En un movimiento silogístico, dice Mondino (después le voy a preguntar qué quiso decir con eso), este campeonato viene a desmentir el triste argumento del “nunca ganó nada”. Este triunfo nos permite jugar en el terreno de nuestras convicciones, y de paso, jugar en el terreno de los que miden sus vidas por las valoraciones ajenas. Este campeonato nos permite dar la batalla en el terreno del enemigo, el terreno del resultado. Y ahí se da la primera y ontológica contradicción del bielsismo: la de querer jugar a un juego con reglas propias en el terreno del deporte híper profesionalizado, bajo las reglas hegemónicas del mercado más despiadado. Ese terreno que premia la mediocridad de rescatar unos puntitos y penaliza la irreverencia. El principal objetivo no es ganar, sino ganar bien. Si pierdo bien, entonces, quizás gane también. Y ahí es donde el barómetro de lo hegemónico se caga de risa de nosotros y se va con sus millones a otra parte. Y nosotros quedamos ahí, pobretones y orgullosos de nuestras hazañas incomprendidas.

La nuestra es la batalla por las formas y las convicciones, nosotros proponemos esto, si te gusta bien y si no, el trofeo te lo podés llevar a tu casa que no pasa nada. No vas a ser más feliz. Vas a sufrir rodeado de oro y estarás solo entre la multitud, y una vez finado, te irán a ver, como decía Panzeri, “los que quieren ser vistos”. Sin embargo ahora, jugando con nuestras armas, ganamos incluso en el terreno de las valoraciones ajenas, esas donde solo importan los números. Ganamos en el terreno del enemigo, con las reglas del enemigo y las convicciones propias. Pasa poco pero pasa y cuando pasa, pasa mejor.

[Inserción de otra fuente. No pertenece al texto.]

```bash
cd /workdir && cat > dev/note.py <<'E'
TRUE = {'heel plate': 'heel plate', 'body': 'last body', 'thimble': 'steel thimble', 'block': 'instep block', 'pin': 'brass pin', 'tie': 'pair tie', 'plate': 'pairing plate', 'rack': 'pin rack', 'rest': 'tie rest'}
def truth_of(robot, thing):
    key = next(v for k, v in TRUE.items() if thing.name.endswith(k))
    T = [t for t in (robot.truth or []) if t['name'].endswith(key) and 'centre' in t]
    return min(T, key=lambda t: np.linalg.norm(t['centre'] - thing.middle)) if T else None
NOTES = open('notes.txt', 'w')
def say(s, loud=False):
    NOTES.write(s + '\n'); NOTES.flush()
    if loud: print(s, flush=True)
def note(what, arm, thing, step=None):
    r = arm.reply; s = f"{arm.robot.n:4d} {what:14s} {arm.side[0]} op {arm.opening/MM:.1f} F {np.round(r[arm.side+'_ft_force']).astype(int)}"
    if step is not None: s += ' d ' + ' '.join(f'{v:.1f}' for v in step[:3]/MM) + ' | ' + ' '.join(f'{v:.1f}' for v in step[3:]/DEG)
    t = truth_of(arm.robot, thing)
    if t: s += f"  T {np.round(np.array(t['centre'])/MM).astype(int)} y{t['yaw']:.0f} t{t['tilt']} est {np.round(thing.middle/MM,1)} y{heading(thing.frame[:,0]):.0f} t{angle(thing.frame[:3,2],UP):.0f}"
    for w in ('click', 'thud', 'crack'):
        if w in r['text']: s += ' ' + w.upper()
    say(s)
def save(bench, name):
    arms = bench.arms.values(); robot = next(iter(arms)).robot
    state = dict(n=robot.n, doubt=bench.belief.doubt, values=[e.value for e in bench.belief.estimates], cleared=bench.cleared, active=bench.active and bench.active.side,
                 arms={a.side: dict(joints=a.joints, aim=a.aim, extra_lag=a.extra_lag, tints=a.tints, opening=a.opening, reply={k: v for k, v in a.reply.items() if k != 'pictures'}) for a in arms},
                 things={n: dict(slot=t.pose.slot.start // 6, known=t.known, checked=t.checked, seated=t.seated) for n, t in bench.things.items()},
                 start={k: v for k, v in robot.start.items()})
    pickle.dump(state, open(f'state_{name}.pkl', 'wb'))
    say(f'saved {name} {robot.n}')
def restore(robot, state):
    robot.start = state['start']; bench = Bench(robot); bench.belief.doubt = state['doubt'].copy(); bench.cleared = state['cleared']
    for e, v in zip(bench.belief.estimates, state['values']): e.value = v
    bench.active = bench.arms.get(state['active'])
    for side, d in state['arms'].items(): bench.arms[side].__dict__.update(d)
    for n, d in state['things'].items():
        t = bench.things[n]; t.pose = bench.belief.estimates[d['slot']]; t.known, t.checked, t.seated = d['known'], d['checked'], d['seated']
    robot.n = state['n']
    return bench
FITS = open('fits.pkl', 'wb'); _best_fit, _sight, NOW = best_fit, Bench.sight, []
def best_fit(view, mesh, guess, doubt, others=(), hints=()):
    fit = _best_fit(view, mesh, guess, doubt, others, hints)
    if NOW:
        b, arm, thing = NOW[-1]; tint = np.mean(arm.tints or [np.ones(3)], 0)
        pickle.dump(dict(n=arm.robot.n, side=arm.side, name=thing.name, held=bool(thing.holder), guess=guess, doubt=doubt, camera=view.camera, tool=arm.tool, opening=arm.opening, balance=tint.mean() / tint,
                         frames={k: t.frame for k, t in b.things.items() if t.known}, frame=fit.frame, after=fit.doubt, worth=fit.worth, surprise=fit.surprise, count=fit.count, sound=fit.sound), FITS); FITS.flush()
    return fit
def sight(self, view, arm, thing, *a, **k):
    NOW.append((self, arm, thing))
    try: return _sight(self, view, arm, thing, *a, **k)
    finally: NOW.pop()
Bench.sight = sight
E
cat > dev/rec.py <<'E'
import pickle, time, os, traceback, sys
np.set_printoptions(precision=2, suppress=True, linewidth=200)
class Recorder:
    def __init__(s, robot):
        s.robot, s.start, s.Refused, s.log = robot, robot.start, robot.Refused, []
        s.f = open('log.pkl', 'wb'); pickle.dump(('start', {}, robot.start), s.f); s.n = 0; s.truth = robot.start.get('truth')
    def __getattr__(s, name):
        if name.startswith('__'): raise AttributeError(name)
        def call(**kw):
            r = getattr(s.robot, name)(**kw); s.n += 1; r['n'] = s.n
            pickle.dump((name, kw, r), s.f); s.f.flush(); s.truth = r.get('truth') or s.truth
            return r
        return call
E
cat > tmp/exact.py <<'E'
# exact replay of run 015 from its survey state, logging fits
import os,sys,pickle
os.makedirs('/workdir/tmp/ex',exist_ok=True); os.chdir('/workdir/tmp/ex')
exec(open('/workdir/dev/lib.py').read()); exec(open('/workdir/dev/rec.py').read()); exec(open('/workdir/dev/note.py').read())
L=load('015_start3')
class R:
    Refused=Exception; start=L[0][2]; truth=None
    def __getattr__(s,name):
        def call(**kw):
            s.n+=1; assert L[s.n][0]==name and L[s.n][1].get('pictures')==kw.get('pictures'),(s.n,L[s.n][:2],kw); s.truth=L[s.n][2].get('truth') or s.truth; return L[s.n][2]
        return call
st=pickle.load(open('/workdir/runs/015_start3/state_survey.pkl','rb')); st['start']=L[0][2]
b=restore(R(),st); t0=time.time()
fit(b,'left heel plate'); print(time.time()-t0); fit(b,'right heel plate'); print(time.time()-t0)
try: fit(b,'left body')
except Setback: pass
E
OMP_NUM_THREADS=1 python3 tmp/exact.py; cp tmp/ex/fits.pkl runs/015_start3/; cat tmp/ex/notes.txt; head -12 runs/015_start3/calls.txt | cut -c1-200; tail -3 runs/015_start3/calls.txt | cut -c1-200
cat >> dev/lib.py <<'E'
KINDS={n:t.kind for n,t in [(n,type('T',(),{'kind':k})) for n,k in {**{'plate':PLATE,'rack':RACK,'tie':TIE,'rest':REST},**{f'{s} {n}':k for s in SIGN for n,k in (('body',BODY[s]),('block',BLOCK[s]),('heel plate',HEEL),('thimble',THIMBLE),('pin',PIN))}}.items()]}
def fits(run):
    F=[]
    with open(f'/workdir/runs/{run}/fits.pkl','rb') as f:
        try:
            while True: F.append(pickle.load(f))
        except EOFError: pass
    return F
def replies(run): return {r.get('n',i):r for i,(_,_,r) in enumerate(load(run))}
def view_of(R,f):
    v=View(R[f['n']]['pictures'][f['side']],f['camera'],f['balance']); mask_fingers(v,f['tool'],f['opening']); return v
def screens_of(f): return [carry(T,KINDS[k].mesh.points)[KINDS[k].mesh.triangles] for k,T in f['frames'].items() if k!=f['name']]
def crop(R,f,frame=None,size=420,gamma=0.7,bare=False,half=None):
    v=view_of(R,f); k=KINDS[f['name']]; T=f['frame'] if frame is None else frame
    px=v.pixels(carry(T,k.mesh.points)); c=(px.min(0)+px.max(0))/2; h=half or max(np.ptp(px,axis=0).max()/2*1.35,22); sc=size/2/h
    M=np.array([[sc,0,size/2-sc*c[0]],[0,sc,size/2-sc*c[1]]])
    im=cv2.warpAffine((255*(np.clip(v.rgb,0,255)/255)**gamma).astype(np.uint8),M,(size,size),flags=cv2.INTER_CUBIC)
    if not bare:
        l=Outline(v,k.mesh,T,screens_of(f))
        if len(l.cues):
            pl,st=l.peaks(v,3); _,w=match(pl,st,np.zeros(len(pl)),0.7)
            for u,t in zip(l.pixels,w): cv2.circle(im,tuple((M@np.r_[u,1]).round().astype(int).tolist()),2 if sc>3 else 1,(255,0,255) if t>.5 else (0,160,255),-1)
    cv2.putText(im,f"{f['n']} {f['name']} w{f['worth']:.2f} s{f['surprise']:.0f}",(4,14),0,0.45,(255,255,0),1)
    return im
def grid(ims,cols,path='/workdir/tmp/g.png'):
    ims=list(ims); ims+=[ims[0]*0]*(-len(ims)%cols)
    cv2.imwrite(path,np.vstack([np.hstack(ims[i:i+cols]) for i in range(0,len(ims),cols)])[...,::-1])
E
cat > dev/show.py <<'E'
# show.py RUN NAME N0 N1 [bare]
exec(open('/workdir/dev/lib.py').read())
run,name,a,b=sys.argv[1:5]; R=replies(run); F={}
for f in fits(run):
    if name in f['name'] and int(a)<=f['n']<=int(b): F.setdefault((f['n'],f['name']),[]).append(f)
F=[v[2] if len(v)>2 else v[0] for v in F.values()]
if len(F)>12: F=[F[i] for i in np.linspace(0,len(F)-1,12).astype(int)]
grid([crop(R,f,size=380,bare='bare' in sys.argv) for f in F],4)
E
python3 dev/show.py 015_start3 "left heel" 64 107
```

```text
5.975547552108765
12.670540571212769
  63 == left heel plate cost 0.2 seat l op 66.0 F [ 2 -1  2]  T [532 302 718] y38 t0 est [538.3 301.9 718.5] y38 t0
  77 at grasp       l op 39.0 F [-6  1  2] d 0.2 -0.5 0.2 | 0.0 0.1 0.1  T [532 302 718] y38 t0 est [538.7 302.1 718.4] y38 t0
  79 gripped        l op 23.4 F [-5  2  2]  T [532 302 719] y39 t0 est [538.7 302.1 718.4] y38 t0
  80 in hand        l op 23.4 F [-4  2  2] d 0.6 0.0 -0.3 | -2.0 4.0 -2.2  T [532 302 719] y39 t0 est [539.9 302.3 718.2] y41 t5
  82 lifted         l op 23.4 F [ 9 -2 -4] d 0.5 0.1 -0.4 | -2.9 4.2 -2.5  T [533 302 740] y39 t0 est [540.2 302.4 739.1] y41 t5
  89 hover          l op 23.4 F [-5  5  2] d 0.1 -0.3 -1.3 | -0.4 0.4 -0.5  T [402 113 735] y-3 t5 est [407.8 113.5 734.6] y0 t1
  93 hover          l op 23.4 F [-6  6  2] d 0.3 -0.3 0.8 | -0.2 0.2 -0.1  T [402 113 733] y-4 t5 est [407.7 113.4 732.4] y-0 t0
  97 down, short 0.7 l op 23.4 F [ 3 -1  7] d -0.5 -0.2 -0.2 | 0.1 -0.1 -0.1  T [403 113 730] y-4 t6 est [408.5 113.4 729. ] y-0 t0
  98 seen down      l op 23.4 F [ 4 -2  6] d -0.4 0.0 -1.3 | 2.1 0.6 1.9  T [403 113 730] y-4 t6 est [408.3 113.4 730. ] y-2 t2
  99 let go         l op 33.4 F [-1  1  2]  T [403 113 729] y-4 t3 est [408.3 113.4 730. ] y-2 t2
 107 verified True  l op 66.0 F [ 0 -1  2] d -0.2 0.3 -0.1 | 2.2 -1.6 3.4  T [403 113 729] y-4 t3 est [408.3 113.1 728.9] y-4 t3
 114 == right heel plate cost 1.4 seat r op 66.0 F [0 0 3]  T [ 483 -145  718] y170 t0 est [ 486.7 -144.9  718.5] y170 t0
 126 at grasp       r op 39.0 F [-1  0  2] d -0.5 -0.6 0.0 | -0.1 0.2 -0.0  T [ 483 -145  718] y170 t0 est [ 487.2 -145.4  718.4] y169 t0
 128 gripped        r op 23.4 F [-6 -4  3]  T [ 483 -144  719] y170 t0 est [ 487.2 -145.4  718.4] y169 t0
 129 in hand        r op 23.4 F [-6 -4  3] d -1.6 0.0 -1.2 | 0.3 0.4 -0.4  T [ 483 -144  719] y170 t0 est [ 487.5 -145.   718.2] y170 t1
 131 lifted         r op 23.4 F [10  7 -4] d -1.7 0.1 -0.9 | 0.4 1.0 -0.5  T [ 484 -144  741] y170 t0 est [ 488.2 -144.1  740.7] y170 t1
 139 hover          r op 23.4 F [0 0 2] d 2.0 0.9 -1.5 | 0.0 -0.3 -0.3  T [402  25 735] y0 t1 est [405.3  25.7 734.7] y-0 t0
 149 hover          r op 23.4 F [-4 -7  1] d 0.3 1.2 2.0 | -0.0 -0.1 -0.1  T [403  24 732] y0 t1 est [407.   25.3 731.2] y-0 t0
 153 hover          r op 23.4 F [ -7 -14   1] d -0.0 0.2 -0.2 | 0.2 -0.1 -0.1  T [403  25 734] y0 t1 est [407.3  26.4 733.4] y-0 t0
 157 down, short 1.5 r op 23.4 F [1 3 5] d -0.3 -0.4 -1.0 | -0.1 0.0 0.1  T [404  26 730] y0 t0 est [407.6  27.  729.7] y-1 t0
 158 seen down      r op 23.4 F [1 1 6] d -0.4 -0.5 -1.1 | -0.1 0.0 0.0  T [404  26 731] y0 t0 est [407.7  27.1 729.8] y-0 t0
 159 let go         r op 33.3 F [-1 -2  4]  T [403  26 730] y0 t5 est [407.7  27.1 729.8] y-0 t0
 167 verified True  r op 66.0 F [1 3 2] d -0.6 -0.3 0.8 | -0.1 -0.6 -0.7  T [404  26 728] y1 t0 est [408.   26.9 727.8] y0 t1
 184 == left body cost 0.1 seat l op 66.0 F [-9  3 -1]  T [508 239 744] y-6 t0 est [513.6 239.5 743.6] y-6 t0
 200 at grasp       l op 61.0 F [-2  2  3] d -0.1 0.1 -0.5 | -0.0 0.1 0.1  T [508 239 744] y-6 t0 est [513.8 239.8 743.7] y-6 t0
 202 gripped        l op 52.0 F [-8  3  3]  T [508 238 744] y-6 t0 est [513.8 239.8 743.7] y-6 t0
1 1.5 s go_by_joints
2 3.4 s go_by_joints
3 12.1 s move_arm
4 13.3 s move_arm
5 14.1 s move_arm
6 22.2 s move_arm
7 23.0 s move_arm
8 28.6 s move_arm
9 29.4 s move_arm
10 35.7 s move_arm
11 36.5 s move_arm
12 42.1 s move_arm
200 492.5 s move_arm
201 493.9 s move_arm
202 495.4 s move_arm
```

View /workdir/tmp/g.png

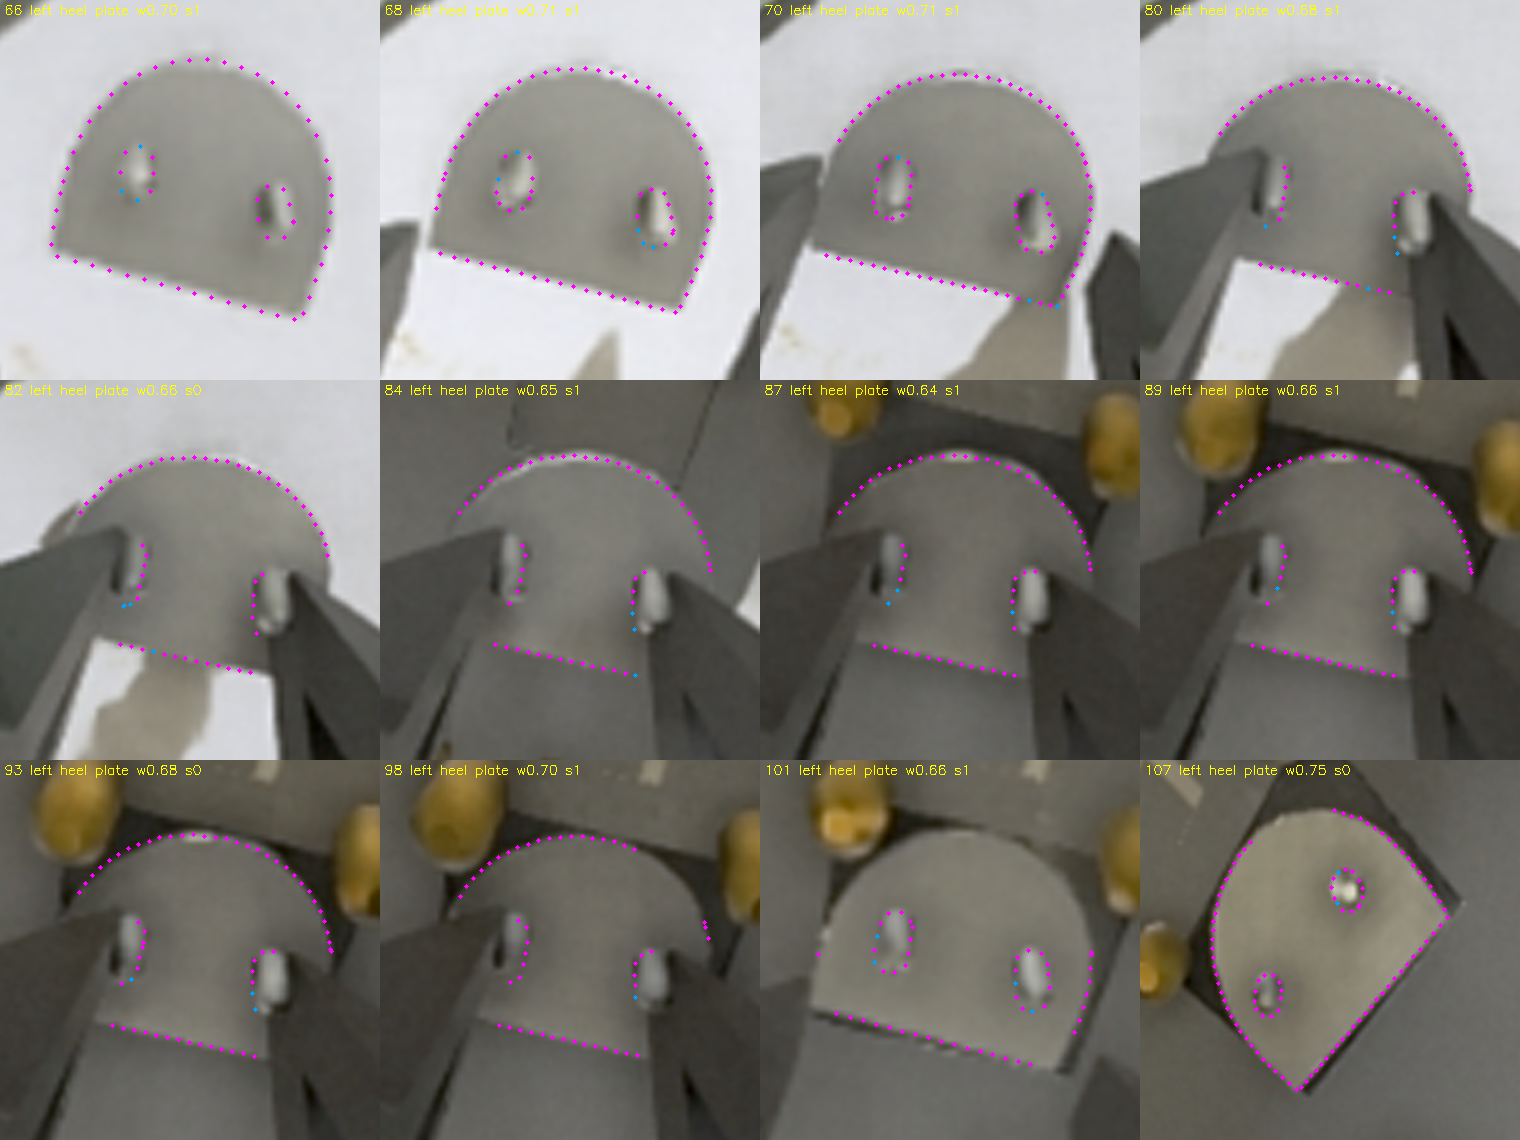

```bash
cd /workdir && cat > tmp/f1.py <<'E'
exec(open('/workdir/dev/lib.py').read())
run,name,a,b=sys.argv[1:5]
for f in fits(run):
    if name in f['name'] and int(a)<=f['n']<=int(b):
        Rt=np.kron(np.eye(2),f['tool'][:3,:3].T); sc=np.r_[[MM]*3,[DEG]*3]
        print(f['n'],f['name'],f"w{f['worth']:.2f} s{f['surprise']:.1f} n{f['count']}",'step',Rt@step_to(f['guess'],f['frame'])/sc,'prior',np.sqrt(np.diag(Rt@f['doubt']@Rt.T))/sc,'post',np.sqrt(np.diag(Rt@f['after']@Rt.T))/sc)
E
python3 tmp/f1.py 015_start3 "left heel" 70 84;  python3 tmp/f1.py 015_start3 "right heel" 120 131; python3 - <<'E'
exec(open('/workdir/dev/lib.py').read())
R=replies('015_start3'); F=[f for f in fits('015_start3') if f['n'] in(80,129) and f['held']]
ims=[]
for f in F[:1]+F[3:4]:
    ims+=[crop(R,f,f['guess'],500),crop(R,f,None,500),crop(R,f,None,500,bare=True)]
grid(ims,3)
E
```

Tan extenso es el terreno de la contradicción, tan inmensa es la distancia entre el juego y el triunfo que, casi irónicamente, este Leeds ganó sin jugar. Subió a la Premier el viernes 17 cuando perdió el West Bromwich Albion y salió campeón el sábado 18 cuando perdió el Brentford. Como si fuera que, en definitiva, el momento final del triunfo está dado por la retirada. Si cuando jugamos, no jugamos para ganar, entonces, para ganar necesitamos estar fuera del terreno de juego. Como no está en nuestra psiquis el jugar para obtener el triunfo, cuando estamos a punto de obtenerlo, nos desmoronamos. Tal desmoronamiento le sucedió al Leeds en el partido anterior a ser campeones, un partido espantoso que le ganaron por un gol suelto de Hernández a uno de los colistas; tal desmoronamiento le sucedió al Leeds el año pasado cuando tenía que empatar de local contra el Derby County para pasar a la final de los playoff y perdió 4 a 2; tal desmoronamiento la sucedió al Athletic de Bielsa cuando perdió la final de la Europa League contra el Atlético de Madrid; tal desmoronamiento le sucedió el mismo año al mismo equipo contra el Barcelona en la final de la Copa del Rey; tal desmoronamiento le sucedió al Chile de Bielsa en los octavos del Mundial 2010 contra la selección de Brasil; tal desmoronamiento le sucedió a la selección argentina de Bielsa cuando perdió contra Brasil la final de la Copa América del 2004; tan desmoronamiento le sucedió a Newell’s cuando perdió contra São Paulo la final de la Copa Liberadores del año 92. Así, la colección de desmoronamientos en finales de los equipos de Bielsa que saben jugar pero no ganar. Por eso esta vez ganaron cuando no estaban jugando, porque si necesitan jugar para ganar, no lo van a saber hacer.  

5.

Hace 42 años que Dante Panzeri se retuerce en su tumba. Hoy debe estar contento. Murió de mala sangre por defender el carácter lúdico del juego, por defender la alegría de un deporte que se convertía en trabajo y hoy, quizás hoy, esboce una disimulada sonrisa porque el equipo de Macelo consiguió algo terriblemente disruptivo, jugar a la pelota.

Ahora, esta vez, la nobleza de los recursos utilizados, además de noble, fue eficaz. Algún día cercano dejará de serlo y nosotros seguiremos siendo nosotros, felices derrotados al costado de la cancha, convencidos de ser quienes somos. Lo que pase en el terreno del enemigo, en el terreno de los solitarios que viven rodeados de copas, no es problema nuestro. O somos parte de la solución o no somos nada. A nosotros, con tal de que nos devuelvan la infancia cada tanto, la posibilidad de imaginar y mantener de nuestro lado de la cancha la ilusión de que no todo está perdido, nos basta y nos sobra.